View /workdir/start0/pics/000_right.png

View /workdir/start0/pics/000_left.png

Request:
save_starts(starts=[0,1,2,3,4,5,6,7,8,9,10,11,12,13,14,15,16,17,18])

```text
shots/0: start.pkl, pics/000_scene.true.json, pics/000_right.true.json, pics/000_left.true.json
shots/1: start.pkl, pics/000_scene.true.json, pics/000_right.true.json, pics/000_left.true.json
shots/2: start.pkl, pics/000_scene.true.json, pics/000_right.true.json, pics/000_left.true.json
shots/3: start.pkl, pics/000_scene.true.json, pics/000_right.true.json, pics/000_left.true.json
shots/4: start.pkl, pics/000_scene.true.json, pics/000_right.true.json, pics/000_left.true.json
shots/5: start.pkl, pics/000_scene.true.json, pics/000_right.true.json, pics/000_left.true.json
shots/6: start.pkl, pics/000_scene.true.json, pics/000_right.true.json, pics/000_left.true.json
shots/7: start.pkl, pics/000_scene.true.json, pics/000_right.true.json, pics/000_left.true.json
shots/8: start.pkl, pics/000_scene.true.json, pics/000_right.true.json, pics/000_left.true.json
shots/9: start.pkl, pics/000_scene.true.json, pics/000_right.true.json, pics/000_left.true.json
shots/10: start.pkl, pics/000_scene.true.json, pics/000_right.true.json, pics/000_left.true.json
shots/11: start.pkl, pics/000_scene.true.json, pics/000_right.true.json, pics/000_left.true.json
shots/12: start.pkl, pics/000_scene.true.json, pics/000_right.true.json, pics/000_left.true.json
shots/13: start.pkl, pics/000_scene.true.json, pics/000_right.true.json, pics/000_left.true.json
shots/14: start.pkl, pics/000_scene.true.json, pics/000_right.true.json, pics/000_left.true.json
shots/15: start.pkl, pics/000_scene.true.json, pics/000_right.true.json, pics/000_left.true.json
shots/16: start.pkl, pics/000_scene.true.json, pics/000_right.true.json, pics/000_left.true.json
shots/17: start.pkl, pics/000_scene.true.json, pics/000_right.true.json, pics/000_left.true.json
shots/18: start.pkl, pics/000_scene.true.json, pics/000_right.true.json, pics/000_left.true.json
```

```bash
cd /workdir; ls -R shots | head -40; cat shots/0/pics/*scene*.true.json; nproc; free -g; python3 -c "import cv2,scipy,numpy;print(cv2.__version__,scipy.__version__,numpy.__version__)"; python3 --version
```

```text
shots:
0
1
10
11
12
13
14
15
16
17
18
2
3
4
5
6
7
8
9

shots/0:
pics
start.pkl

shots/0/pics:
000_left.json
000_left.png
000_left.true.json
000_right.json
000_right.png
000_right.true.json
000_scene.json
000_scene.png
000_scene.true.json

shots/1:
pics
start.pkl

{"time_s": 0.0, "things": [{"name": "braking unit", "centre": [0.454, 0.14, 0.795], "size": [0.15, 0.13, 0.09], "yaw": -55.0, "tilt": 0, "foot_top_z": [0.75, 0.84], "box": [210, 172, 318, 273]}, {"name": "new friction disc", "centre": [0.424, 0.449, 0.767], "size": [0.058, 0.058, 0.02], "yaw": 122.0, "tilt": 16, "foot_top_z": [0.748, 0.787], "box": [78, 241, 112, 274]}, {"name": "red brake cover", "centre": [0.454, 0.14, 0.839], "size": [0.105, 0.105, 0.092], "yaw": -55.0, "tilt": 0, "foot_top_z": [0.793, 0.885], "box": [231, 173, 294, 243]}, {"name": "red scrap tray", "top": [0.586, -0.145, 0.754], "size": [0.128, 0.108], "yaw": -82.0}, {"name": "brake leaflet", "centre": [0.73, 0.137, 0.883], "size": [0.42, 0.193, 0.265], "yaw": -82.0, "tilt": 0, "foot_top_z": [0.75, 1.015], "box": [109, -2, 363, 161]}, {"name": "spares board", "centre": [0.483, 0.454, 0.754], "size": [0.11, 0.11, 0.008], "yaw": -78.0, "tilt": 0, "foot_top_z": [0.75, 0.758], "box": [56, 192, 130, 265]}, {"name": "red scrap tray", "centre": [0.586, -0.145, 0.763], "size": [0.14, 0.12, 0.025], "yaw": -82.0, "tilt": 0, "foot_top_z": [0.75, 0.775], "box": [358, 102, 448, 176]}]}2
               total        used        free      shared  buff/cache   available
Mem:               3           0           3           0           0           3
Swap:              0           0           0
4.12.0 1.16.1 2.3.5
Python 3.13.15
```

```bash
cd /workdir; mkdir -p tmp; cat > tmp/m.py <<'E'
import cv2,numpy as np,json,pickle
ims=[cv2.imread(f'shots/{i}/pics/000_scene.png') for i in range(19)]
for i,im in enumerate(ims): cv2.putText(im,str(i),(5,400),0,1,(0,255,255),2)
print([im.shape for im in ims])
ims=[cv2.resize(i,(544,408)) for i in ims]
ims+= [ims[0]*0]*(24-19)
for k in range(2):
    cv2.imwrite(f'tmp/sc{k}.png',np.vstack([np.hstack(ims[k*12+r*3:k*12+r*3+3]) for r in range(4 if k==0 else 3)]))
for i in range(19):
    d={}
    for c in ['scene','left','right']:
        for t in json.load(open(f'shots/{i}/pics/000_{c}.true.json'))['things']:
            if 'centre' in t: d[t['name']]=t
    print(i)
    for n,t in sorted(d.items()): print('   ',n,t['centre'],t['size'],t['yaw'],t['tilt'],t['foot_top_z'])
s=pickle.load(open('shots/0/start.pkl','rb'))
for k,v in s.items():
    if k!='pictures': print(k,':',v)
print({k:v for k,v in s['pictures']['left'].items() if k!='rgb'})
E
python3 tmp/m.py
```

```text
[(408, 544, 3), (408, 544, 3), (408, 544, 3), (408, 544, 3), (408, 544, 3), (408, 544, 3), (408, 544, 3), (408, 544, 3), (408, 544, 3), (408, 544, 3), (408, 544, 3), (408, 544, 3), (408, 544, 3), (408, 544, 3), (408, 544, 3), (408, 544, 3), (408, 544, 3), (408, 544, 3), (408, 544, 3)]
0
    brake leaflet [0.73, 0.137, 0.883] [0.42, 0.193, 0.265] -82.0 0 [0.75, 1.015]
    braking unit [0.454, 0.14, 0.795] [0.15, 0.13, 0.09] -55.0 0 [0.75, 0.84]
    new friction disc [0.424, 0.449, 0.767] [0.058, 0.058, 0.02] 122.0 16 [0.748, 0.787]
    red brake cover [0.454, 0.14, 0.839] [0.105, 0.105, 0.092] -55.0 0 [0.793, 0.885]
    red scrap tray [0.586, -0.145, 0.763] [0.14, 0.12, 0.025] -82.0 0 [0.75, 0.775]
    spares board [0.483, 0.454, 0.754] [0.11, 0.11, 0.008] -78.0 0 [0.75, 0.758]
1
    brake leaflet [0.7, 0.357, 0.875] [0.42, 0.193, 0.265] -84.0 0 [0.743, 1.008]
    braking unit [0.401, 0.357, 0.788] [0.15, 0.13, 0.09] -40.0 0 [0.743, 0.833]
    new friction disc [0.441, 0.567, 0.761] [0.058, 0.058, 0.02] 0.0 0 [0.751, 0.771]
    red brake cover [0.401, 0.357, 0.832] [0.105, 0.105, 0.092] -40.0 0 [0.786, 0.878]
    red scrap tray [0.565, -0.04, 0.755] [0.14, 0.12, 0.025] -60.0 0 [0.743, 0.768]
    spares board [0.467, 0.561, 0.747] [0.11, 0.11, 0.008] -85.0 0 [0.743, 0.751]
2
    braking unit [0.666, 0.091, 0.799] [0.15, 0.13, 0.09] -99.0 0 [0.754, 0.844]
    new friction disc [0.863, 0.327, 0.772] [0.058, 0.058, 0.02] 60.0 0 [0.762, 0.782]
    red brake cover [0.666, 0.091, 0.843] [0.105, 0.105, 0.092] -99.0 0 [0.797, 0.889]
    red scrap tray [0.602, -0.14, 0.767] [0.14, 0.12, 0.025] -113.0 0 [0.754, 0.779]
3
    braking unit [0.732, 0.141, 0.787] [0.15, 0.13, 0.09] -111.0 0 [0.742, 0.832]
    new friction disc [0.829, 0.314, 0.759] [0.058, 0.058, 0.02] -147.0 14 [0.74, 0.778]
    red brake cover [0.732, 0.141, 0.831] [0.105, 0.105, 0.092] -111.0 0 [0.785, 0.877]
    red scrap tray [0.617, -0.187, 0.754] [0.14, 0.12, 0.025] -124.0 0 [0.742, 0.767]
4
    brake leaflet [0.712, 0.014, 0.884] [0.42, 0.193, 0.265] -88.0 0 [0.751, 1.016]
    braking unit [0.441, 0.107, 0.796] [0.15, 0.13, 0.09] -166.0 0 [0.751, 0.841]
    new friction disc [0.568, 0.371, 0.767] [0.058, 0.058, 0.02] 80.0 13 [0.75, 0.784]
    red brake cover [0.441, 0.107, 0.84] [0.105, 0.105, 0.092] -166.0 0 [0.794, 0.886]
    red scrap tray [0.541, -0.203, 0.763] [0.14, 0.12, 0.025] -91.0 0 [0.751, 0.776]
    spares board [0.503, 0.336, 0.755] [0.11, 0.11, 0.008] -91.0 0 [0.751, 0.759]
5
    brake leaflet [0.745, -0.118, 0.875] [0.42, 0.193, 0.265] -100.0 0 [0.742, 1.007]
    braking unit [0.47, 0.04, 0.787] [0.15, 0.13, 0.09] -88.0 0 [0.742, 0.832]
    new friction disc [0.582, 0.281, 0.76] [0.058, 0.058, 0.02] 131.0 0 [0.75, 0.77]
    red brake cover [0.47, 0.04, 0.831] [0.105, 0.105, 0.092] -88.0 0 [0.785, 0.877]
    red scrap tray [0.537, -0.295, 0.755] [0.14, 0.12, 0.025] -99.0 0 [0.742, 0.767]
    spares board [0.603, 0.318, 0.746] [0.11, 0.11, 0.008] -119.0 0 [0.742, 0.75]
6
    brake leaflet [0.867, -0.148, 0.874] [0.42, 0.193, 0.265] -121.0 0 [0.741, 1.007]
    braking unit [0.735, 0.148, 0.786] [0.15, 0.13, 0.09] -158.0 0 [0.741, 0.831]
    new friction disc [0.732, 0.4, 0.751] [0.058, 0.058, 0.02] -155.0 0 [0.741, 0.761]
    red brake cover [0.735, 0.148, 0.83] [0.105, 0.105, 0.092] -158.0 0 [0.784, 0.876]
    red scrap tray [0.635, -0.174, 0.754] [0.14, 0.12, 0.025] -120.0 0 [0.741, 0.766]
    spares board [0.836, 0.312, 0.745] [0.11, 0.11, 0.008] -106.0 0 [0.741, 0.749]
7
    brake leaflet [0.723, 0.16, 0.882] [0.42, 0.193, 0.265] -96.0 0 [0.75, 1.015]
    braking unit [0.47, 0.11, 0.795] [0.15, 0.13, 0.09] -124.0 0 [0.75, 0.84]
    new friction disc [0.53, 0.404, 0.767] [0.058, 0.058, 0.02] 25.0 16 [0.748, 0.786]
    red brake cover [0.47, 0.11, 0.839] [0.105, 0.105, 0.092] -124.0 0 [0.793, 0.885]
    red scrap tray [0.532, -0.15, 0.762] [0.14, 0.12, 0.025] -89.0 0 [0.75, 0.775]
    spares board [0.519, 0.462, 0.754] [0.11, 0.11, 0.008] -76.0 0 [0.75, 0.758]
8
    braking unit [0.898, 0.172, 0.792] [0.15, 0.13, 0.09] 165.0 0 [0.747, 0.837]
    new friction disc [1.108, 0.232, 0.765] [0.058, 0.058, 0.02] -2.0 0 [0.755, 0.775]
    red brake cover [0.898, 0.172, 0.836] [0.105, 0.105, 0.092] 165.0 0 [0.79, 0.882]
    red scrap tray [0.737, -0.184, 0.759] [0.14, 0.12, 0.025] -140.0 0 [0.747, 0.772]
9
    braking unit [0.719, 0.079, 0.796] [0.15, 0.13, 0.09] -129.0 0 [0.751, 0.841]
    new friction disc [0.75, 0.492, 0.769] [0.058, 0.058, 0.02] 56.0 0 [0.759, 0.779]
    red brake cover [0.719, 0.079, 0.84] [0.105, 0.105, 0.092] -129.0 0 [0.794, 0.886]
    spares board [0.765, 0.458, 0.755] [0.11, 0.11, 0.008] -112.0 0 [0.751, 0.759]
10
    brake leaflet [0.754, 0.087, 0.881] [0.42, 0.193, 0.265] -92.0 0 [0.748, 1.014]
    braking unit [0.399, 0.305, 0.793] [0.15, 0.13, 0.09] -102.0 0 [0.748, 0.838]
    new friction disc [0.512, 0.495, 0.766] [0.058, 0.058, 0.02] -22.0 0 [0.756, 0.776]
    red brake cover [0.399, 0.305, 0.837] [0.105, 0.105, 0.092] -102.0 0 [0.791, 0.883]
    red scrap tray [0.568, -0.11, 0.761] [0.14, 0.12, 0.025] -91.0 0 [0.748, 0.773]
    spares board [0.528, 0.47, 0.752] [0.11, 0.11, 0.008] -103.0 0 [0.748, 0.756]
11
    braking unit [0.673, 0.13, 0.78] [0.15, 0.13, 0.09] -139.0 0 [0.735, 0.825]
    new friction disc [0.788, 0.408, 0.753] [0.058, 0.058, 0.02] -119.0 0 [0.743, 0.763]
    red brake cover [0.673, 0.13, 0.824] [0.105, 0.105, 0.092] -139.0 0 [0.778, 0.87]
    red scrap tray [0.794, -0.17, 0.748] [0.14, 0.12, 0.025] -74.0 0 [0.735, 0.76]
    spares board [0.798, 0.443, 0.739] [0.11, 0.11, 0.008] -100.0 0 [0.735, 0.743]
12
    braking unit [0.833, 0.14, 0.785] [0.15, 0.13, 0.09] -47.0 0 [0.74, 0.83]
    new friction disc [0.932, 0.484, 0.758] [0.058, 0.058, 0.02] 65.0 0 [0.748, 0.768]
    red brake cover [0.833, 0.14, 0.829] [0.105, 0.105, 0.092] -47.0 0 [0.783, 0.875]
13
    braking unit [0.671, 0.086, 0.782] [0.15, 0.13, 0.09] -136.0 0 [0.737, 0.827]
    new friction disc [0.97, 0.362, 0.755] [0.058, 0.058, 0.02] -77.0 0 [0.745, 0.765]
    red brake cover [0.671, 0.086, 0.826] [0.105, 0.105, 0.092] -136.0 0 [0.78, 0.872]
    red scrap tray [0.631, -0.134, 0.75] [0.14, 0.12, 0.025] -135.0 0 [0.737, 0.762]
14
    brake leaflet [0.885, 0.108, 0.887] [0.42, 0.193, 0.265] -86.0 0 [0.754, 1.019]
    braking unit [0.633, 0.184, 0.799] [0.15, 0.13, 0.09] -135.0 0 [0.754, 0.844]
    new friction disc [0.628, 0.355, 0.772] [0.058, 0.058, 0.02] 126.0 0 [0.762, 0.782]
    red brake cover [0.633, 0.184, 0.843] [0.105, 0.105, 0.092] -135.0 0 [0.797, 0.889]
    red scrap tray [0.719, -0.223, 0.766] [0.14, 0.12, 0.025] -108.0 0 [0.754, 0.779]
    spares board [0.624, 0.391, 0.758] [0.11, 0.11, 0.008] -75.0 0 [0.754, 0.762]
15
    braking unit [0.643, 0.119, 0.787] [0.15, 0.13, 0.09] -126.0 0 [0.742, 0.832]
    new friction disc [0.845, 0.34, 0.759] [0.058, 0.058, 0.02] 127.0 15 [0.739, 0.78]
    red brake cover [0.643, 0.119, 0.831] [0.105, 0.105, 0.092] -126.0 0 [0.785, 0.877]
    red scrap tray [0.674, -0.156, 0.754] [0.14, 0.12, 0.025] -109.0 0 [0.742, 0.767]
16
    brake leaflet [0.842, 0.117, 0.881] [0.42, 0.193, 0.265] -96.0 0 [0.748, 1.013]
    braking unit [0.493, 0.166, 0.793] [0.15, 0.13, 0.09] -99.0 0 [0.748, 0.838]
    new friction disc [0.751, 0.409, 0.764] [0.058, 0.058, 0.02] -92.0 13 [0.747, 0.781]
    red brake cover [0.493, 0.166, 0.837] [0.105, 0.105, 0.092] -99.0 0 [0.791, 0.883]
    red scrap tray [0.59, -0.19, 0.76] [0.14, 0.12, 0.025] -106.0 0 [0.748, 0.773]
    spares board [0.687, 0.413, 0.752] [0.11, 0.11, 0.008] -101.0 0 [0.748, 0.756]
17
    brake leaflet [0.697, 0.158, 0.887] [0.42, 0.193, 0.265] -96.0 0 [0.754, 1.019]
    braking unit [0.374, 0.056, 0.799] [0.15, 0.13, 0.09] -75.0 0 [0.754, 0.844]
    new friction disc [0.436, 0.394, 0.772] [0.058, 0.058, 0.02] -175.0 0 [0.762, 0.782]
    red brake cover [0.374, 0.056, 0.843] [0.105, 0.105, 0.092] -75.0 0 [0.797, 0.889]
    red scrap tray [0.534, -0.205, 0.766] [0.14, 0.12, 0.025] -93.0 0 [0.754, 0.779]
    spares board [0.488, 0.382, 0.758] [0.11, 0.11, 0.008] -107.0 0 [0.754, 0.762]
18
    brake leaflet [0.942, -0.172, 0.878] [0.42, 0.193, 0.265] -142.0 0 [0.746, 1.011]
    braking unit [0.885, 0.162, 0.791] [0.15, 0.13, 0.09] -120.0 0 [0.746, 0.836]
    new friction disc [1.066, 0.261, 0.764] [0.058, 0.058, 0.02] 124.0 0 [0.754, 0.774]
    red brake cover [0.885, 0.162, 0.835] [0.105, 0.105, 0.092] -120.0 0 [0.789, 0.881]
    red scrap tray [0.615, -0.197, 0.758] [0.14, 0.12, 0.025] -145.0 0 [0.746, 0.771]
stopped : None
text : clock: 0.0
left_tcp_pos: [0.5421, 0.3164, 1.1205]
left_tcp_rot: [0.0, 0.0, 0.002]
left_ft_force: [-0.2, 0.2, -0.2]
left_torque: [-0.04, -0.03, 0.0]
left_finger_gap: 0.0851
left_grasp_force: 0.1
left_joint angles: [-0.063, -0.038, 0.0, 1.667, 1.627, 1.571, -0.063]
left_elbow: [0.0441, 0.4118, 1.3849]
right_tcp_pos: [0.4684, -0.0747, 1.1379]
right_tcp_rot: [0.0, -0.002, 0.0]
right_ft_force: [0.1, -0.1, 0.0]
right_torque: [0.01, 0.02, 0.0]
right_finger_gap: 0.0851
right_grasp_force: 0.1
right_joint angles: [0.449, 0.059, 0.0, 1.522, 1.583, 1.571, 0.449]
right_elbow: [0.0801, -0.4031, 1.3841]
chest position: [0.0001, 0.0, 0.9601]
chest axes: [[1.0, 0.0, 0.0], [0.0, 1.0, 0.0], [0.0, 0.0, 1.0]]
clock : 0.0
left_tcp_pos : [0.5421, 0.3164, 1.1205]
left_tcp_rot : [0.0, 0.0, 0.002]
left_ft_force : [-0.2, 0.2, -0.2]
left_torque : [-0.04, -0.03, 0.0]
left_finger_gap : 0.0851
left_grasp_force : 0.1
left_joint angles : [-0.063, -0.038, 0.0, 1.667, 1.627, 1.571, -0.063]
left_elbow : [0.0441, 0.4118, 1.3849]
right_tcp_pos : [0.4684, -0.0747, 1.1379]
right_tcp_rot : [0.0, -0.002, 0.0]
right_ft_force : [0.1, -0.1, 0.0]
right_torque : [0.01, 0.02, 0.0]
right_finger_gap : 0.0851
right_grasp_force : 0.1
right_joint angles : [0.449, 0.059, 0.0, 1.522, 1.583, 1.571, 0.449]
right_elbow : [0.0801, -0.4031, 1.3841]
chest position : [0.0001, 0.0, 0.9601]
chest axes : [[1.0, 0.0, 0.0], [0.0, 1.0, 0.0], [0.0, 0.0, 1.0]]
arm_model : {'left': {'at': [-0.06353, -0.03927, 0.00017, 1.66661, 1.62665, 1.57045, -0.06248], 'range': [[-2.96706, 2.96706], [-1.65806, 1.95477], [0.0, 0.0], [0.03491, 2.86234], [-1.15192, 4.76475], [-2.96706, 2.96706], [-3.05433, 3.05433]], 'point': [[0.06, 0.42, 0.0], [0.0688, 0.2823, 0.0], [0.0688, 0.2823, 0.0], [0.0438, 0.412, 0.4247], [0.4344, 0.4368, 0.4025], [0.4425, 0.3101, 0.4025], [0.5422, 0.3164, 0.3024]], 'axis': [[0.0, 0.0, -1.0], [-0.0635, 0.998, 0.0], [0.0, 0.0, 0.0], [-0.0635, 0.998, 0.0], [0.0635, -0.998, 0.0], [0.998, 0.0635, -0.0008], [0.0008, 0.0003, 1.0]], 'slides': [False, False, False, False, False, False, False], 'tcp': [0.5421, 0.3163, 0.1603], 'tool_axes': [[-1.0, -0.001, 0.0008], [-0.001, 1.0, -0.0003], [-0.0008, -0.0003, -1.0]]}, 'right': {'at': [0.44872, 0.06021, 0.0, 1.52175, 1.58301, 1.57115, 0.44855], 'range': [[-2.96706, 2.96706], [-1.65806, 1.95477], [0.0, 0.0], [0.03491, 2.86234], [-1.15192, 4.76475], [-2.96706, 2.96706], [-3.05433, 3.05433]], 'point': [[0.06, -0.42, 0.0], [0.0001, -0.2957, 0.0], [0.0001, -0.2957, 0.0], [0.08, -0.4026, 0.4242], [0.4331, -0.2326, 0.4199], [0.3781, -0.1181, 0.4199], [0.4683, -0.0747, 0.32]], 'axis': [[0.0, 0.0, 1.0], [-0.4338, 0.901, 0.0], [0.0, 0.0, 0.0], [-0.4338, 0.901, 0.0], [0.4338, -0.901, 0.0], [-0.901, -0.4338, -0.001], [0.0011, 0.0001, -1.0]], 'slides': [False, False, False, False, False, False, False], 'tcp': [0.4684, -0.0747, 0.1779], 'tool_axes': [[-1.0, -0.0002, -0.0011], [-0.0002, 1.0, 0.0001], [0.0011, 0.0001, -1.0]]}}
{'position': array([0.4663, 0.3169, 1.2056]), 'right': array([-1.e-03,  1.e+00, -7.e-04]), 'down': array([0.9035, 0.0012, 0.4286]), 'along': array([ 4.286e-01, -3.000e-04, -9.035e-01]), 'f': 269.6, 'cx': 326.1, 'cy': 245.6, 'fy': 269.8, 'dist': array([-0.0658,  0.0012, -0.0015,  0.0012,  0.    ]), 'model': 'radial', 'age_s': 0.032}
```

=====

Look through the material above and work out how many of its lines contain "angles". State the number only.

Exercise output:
4